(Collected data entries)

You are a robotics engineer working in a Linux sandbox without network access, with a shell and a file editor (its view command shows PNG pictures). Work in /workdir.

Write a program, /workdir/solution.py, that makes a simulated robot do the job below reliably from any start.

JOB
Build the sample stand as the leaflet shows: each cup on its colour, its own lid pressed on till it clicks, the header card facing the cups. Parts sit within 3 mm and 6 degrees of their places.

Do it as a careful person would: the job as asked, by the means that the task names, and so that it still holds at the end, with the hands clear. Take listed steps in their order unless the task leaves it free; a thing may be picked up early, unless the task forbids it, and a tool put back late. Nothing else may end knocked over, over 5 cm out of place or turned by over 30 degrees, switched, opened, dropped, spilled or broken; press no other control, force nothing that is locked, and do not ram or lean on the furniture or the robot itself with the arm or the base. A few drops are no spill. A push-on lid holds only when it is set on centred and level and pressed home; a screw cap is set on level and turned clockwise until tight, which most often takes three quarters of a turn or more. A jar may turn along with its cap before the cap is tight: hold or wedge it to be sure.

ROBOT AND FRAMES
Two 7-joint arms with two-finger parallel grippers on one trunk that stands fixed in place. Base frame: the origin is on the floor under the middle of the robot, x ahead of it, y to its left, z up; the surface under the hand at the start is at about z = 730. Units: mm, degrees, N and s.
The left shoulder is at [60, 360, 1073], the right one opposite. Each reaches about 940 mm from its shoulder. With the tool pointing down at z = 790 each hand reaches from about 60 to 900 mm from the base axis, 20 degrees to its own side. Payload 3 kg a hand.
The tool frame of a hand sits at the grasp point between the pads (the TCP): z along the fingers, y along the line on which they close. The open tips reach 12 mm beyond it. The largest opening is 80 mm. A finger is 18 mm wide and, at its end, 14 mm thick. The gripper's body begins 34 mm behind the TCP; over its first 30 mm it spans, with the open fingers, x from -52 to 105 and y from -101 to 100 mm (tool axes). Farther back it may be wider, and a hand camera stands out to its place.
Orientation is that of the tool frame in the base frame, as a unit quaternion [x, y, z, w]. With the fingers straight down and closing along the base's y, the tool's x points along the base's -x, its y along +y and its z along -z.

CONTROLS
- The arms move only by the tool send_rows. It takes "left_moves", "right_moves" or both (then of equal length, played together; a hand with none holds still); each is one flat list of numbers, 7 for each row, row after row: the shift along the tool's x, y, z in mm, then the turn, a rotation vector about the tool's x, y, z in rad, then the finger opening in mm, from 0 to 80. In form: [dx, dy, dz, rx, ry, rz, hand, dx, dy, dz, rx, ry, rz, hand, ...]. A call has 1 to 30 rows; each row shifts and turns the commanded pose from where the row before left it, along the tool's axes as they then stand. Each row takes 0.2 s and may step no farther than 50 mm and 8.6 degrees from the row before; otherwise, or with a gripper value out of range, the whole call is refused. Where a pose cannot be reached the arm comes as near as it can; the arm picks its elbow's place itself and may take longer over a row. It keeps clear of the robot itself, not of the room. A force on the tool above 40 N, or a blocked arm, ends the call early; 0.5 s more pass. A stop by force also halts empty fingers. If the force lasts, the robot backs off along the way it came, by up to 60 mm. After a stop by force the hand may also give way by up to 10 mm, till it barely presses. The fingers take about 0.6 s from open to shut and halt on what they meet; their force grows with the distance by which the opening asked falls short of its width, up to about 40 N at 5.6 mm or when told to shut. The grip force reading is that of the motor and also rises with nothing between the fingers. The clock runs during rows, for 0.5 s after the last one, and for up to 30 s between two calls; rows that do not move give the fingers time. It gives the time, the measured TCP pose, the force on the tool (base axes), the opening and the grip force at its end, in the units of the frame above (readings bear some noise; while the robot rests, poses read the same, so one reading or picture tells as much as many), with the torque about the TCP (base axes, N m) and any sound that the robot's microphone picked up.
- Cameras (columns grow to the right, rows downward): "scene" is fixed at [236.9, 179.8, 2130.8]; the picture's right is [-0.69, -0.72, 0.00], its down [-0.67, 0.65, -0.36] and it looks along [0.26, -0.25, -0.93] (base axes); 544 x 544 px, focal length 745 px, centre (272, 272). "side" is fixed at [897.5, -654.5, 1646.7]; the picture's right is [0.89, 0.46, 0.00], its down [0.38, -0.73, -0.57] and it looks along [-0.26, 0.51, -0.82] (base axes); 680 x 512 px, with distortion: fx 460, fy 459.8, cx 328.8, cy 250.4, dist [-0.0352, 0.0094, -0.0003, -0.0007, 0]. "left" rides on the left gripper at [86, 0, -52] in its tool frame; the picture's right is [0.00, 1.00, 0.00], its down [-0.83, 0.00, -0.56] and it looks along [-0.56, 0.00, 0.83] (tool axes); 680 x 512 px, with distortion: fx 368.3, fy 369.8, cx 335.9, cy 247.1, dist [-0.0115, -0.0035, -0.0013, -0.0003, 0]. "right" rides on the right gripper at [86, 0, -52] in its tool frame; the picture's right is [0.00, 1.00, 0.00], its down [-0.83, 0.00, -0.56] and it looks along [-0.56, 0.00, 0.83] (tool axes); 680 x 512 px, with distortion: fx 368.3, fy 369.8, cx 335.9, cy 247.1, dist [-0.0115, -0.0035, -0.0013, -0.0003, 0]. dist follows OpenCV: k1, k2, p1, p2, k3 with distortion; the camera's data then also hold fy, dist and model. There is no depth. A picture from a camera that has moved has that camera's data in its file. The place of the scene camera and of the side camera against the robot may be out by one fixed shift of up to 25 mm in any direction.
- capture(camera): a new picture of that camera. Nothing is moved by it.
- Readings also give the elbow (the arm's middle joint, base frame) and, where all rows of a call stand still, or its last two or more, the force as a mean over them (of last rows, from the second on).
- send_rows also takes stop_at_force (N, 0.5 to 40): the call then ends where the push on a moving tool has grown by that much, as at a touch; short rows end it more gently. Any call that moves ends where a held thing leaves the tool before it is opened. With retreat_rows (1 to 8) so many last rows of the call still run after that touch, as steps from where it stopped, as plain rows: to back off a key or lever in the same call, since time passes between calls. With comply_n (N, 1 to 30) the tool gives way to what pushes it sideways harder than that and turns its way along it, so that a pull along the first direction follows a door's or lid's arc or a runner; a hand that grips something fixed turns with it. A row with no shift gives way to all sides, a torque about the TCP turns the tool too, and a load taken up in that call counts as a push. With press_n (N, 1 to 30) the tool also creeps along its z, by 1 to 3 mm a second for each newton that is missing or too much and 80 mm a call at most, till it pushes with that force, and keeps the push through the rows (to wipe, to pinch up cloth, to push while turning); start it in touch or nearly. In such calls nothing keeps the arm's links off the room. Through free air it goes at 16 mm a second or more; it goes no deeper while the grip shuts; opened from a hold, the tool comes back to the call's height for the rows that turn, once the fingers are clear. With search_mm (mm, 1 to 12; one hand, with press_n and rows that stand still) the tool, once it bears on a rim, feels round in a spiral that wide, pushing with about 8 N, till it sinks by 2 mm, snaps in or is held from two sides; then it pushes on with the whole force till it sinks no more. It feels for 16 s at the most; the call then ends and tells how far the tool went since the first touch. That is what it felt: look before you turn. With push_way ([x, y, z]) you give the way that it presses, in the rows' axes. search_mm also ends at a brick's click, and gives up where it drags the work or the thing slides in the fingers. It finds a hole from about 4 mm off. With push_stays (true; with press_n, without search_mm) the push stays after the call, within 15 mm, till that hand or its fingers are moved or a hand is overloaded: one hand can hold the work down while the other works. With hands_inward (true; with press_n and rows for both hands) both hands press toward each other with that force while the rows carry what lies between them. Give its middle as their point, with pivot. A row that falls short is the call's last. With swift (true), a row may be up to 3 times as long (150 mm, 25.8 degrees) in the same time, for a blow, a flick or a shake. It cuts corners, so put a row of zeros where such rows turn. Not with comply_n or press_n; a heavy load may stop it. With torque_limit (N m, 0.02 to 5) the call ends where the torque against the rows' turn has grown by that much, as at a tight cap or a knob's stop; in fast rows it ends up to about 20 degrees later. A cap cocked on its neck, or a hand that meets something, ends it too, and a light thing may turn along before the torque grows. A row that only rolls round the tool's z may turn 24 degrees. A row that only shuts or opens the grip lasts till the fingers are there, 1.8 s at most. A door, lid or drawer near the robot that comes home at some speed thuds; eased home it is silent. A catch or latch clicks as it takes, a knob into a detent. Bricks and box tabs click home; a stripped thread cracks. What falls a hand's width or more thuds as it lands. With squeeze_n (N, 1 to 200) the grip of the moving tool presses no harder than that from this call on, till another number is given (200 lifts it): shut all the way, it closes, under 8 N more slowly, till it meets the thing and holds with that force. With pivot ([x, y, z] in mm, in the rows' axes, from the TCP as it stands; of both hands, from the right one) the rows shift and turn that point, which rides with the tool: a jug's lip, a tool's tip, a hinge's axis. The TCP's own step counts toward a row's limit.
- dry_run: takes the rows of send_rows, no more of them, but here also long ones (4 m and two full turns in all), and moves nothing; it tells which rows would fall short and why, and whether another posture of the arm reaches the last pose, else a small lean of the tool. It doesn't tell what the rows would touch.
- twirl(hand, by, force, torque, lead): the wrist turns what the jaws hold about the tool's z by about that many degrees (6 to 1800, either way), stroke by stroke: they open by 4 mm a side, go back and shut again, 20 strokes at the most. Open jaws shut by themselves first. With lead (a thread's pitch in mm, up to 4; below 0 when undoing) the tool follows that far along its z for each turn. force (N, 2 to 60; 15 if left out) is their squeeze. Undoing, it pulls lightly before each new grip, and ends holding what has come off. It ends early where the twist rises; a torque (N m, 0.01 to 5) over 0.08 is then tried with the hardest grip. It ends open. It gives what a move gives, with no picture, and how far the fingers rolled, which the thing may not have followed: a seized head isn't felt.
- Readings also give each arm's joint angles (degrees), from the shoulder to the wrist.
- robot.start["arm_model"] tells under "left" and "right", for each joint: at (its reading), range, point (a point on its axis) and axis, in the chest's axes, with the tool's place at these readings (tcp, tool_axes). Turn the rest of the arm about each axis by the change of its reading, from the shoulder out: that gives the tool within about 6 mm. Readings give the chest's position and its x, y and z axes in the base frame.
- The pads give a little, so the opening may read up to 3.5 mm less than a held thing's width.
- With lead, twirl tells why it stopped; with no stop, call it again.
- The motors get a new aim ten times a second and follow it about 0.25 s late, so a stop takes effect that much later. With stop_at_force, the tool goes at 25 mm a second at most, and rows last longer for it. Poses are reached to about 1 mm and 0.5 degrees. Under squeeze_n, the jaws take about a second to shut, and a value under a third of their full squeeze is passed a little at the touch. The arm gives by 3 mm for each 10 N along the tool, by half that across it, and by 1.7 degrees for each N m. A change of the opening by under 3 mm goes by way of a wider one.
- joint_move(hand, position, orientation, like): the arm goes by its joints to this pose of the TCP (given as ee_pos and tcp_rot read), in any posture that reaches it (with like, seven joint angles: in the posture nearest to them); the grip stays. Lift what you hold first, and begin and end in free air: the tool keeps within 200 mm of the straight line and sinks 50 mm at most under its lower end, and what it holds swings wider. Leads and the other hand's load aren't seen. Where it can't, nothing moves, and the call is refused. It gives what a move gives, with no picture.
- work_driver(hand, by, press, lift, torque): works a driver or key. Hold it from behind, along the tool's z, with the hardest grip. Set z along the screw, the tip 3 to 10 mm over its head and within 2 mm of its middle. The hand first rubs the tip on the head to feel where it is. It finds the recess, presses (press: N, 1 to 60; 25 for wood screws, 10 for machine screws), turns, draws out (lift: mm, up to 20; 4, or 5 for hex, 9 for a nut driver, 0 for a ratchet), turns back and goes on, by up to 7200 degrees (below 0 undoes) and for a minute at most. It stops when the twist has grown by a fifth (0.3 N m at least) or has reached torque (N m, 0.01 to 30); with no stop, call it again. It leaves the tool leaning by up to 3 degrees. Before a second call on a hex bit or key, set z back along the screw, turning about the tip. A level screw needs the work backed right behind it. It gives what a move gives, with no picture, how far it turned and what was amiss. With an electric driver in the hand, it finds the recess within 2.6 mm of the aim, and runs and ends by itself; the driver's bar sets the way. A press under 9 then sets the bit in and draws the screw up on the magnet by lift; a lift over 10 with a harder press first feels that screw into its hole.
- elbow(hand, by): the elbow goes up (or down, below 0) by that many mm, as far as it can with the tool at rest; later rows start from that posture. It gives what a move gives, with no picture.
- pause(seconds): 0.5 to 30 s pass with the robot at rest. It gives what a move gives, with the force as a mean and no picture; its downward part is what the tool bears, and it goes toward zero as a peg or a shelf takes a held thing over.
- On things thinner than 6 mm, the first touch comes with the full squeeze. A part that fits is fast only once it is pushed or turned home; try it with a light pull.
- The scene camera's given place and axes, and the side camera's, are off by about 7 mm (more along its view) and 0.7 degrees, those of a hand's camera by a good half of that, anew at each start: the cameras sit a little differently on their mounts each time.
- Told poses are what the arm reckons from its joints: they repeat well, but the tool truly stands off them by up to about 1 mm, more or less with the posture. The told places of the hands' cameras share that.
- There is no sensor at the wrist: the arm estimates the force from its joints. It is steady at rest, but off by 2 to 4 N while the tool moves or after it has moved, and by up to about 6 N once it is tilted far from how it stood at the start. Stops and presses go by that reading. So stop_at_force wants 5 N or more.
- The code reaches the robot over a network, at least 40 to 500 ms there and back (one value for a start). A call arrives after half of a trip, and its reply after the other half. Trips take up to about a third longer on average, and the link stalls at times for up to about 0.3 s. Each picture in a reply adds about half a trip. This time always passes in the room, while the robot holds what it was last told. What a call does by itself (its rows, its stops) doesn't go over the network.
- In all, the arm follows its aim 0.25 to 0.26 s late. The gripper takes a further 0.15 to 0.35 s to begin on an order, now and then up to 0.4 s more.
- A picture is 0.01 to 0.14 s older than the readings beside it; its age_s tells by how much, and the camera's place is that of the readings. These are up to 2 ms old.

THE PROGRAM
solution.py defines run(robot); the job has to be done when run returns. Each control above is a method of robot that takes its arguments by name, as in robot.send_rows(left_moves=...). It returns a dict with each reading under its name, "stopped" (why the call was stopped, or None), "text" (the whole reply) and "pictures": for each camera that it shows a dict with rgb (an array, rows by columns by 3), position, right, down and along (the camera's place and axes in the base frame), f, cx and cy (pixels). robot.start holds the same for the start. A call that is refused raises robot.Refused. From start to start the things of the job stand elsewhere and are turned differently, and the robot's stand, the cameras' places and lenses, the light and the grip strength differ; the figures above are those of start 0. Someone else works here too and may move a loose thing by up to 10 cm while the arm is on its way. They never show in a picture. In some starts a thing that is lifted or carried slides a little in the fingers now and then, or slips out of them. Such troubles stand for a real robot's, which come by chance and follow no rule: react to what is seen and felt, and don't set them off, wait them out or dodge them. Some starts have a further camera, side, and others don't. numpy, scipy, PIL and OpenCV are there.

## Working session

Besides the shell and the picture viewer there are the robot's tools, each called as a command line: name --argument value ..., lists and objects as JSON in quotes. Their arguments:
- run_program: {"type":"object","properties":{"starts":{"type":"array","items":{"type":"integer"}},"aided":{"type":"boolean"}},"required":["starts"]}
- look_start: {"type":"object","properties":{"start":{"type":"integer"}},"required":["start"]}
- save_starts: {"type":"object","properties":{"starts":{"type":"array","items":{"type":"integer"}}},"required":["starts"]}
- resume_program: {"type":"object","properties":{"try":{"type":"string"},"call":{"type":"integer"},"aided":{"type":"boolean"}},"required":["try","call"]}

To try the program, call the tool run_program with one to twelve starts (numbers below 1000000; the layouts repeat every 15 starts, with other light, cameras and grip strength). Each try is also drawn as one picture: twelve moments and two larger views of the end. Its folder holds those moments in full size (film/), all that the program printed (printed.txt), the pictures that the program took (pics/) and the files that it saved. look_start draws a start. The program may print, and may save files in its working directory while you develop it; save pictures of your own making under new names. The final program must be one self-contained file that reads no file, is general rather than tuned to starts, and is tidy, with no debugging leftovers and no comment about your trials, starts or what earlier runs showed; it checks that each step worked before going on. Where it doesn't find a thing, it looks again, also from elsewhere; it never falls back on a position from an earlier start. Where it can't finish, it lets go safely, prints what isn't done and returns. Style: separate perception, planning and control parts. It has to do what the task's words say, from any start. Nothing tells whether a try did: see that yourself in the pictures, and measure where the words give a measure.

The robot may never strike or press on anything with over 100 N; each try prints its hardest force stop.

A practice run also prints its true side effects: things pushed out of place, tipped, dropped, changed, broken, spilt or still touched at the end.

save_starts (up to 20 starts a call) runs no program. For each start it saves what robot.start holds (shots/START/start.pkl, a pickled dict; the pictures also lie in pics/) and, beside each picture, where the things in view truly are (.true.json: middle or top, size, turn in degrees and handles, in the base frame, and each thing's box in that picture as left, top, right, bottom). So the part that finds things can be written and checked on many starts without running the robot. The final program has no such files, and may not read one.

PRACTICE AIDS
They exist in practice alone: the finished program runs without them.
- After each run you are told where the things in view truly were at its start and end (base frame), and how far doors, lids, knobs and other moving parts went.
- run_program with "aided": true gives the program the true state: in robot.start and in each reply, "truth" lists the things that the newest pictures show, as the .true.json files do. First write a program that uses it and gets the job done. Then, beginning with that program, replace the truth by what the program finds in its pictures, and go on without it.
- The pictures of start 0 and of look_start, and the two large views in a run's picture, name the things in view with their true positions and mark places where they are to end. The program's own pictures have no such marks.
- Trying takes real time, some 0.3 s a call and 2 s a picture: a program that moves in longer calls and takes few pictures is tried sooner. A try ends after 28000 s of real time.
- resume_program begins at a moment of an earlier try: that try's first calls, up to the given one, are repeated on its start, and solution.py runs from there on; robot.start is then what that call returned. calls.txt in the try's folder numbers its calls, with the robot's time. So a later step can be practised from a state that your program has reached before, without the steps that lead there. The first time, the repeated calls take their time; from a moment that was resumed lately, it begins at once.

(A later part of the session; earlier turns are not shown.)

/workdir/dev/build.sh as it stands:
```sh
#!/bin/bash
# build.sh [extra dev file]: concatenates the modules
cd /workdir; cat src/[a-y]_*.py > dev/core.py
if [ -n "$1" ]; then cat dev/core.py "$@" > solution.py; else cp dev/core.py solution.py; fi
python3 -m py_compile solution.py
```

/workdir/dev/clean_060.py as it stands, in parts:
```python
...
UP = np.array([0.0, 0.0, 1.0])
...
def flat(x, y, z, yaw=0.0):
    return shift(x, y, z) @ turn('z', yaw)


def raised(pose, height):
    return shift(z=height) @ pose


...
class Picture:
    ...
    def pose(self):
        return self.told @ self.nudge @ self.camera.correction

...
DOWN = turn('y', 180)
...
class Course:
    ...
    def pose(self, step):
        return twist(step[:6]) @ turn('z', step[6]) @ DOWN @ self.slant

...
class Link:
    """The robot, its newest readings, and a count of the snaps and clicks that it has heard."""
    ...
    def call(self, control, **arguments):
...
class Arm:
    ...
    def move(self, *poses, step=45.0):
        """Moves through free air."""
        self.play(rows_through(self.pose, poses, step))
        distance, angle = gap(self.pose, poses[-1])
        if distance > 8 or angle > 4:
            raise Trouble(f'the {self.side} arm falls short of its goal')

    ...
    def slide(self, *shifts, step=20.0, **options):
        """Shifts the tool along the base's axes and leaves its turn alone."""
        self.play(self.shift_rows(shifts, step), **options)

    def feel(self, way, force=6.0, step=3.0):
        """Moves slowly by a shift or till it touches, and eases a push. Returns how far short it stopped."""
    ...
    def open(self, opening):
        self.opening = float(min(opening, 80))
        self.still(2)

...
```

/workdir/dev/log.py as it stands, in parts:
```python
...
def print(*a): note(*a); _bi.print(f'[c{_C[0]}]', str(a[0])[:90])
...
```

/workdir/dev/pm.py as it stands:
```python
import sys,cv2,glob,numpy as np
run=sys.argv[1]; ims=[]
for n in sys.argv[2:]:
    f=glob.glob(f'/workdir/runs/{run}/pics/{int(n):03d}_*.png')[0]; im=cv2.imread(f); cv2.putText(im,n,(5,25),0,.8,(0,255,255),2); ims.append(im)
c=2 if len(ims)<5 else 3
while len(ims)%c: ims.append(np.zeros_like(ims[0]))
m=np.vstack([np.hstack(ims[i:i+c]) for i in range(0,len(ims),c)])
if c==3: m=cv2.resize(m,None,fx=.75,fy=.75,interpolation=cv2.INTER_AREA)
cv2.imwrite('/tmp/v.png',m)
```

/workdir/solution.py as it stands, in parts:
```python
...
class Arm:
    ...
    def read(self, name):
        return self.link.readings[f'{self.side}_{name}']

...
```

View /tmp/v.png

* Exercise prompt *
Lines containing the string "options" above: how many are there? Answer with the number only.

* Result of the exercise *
2